Contributions of the mitogen-activated protein (MAP) kinase backbone and phosphorylation loop to MEK specificity.

To examine the specificity of MEKs for MAP kinase family members, we determined the abilities of several MEK isoforms to phosphorylate mutants of the MAP kinase ERK2 and the related kinase ERK3 which are modified in the phosphorylation loop. The ERK2 mutants included mutations of the two phosphorylation sites, mutations of the acidic residue between these two sites, and mutations that shorten the length of this loop.
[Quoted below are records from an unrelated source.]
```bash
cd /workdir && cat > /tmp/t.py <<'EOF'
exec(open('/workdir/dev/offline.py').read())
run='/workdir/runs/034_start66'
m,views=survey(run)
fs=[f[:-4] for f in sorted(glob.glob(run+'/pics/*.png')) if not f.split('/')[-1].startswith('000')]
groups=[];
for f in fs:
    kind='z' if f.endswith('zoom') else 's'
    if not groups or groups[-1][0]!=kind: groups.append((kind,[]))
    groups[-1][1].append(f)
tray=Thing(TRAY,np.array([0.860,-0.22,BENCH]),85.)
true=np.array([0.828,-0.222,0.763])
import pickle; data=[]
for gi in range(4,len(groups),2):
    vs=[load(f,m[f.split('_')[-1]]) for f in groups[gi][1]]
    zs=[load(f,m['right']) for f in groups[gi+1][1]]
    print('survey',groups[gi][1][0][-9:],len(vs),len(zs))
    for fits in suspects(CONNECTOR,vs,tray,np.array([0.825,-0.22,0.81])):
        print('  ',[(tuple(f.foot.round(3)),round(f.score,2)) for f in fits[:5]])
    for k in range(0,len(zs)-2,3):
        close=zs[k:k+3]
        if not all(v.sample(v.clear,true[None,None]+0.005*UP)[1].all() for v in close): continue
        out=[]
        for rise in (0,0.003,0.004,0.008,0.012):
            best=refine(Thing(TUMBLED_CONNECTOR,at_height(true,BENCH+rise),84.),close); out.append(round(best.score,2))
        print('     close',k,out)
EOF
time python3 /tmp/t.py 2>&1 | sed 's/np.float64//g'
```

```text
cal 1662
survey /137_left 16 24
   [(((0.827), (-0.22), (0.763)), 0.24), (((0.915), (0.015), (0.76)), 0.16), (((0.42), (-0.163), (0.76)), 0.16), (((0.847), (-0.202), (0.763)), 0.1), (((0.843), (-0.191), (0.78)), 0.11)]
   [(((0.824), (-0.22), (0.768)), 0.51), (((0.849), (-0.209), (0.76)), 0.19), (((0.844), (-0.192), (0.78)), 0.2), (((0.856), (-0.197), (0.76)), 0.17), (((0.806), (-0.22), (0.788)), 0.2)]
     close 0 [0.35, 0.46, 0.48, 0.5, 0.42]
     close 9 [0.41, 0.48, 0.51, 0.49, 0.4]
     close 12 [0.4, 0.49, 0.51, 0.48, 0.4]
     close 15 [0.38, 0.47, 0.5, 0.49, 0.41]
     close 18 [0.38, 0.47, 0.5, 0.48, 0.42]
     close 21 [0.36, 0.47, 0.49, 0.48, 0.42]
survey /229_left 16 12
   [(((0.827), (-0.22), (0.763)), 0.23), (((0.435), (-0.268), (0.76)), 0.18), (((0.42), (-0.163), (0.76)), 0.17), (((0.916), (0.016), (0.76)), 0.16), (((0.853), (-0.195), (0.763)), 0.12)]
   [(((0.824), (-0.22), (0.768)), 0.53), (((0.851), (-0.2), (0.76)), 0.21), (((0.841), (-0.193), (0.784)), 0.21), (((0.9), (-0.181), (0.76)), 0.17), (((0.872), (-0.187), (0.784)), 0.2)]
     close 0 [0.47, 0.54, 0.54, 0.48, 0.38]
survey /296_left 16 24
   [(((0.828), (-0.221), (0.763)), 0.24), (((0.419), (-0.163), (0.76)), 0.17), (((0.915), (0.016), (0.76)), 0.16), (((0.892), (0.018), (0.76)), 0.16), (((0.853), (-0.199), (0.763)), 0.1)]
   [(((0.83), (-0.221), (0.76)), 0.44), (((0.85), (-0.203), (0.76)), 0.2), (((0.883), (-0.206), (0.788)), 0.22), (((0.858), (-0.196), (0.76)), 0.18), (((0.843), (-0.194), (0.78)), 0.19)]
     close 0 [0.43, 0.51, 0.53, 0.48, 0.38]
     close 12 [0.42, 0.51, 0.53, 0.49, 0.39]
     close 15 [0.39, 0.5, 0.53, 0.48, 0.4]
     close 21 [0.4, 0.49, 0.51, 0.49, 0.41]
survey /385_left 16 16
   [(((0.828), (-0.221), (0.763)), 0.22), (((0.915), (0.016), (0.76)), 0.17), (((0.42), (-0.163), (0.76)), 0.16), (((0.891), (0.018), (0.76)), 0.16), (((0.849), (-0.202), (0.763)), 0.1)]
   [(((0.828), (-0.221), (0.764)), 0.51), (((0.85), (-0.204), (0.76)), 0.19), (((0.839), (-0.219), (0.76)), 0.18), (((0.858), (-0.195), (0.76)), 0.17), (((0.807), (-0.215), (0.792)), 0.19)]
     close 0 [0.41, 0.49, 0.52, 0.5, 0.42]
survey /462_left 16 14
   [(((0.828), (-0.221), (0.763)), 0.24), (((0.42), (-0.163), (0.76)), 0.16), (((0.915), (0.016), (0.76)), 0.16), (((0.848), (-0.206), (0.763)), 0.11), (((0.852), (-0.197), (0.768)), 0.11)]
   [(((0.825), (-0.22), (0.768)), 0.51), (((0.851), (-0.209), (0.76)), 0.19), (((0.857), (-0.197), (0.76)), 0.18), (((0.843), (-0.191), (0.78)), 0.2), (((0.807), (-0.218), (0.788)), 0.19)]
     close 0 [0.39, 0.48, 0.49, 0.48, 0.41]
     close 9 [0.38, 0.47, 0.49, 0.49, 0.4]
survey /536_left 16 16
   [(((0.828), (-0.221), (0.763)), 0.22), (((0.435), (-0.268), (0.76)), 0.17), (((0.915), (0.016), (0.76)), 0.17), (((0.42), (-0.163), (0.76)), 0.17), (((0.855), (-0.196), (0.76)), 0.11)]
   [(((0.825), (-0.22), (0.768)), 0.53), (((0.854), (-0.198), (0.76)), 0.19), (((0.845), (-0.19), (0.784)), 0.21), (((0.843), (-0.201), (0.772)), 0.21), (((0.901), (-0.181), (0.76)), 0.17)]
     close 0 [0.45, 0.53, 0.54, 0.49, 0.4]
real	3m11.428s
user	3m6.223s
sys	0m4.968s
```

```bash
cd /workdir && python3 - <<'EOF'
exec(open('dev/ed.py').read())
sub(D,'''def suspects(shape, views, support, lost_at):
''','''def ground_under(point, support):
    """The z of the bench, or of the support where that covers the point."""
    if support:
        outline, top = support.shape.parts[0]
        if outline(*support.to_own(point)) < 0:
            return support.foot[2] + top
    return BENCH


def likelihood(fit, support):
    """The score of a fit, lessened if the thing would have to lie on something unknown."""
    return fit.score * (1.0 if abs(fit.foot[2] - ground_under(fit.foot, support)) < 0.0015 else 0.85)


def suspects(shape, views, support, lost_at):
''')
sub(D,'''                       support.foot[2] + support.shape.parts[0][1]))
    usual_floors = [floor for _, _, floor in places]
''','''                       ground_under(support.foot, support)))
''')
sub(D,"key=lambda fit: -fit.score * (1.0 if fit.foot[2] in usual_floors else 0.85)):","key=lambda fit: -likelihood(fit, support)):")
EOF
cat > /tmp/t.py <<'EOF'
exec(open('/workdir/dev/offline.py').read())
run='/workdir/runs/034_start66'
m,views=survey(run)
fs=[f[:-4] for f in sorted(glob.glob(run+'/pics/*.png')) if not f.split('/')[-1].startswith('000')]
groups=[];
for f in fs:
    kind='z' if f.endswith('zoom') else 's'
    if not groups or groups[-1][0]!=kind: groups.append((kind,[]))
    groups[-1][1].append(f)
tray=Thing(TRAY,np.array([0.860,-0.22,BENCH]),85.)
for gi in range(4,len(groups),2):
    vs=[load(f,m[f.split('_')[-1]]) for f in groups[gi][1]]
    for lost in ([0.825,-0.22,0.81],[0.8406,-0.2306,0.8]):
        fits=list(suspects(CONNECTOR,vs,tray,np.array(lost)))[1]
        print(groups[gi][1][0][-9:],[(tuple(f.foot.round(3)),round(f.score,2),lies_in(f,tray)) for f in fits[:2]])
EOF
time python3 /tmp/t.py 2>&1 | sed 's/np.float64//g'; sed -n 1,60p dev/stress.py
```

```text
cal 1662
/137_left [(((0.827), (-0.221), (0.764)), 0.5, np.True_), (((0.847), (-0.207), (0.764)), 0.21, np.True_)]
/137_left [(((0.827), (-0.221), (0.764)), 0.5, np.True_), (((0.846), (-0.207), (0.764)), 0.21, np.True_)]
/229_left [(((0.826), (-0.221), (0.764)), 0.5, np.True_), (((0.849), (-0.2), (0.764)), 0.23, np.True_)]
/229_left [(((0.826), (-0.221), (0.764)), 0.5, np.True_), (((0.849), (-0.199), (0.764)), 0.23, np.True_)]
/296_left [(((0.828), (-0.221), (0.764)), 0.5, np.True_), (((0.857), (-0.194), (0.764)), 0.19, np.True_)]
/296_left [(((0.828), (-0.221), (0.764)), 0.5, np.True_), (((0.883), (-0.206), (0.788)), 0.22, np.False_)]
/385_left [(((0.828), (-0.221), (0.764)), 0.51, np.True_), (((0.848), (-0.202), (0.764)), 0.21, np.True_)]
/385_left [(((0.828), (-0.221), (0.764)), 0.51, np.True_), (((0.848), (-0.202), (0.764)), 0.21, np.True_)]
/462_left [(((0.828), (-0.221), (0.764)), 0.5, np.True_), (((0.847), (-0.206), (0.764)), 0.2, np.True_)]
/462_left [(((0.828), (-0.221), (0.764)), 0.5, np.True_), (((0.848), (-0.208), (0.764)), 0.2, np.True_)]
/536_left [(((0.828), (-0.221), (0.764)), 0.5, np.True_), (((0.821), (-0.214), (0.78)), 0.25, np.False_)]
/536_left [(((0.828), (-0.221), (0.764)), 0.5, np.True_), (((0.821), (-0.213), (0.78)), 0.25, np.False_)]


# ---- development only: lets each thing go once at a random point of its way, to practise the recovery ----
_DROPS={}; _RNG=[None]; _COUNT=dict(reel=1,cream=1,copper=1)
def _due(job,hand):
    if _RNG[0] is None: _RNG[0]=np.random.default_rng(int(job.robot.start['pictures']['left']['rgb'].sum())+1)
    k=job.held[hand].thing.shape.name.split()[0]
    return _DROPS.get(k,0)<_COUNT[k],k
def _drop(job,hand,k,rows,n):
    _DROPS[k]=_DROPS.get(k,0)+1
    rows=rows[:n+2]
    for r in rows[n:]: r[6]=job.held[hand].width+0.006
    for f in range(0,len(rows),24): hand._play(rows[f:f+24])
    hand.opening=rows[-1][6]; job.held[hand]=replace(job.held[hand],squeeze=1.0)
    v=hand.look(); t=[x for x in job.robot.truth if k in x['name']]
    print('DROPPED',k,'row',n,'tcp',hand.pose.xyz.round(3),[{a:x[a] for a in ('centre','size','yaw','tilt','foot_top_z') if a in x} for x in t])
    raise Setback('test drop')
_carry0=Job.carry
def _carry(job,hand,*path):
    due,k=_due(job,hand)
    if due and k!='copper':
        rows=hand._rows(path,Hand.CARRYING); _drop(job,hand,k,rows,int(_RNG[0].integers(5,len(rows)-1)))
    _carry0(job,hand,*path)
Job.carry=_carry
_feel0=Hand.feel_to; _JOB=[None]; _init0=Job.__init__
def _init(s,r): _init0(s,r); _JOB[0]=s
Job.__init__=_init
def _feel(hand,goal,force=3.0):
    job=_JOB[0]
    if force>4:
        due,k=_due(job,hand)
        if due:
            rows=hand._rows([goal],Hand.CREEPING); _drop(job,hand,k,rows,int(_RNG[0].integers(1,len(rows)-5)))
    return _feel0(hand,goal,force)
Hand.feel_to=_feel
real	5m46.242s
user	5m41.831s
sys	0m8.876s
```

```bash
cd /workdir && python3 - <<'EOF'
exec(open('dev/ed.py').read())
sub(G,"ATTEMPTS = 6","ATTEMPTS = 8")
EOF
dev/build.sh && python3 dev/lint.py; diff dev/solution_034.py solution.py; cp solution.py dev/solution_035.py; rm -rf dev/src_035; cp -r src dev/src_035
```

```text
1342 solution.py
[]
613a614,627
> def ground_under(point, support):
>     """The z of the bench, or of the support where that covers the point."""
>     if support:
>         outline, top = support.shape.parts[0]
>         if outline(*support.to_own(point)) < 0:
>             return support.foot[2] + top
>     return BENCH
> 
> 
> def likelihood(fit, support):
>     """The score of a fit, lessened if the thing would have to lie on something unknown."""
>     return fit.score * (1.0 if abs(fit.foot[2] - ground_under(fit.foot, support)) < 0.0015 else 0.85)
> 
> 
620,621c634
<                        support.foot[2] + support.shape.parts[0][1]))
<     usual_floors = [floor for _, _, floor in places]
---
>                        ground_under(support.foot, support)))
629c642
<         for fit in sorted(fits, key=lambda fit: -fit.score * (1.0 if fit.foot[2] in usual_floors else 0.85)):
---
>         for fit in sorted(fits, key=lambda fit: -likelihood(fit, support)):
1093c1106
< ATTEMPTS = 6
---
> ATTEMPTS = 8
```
All mutants were tested for phosphorylation by six mammalian MEKs and compared with several wild type MAP kinases. MEK1 and MEK2 phosphorylate a majority of the ERK2 mutants. MEK2 but not MEK1 will phosphorylate ERK3. Alteration of the residue between the two phosphorylation sites neither dramatically affected the activity of MEK1 and MEK2 toward ERK2 nor conferred recognition by other MEKs. Likewise, reduction of the length of the phosphorylation loop only partially reduces recognition by MEK1 and MEK2 but does not promote recognition by other MEKs. Thus other yet to be identified factors must contribute to the specificity of MEK recognition of MAP kinases.[1]

References

  1. Contributions of the mitogen-activated protein (MAP) kinase backbone and phosphorylation loop to MEK specificity. Robinson, M.J., Cheng, M., Khokhlatchev, A., Ebert, D., Ahn, N., Guan, K.L., Stein, B., Goldsmith, E., Cobb, M.H. J. Biol. Chem. (1996) [Pubmed]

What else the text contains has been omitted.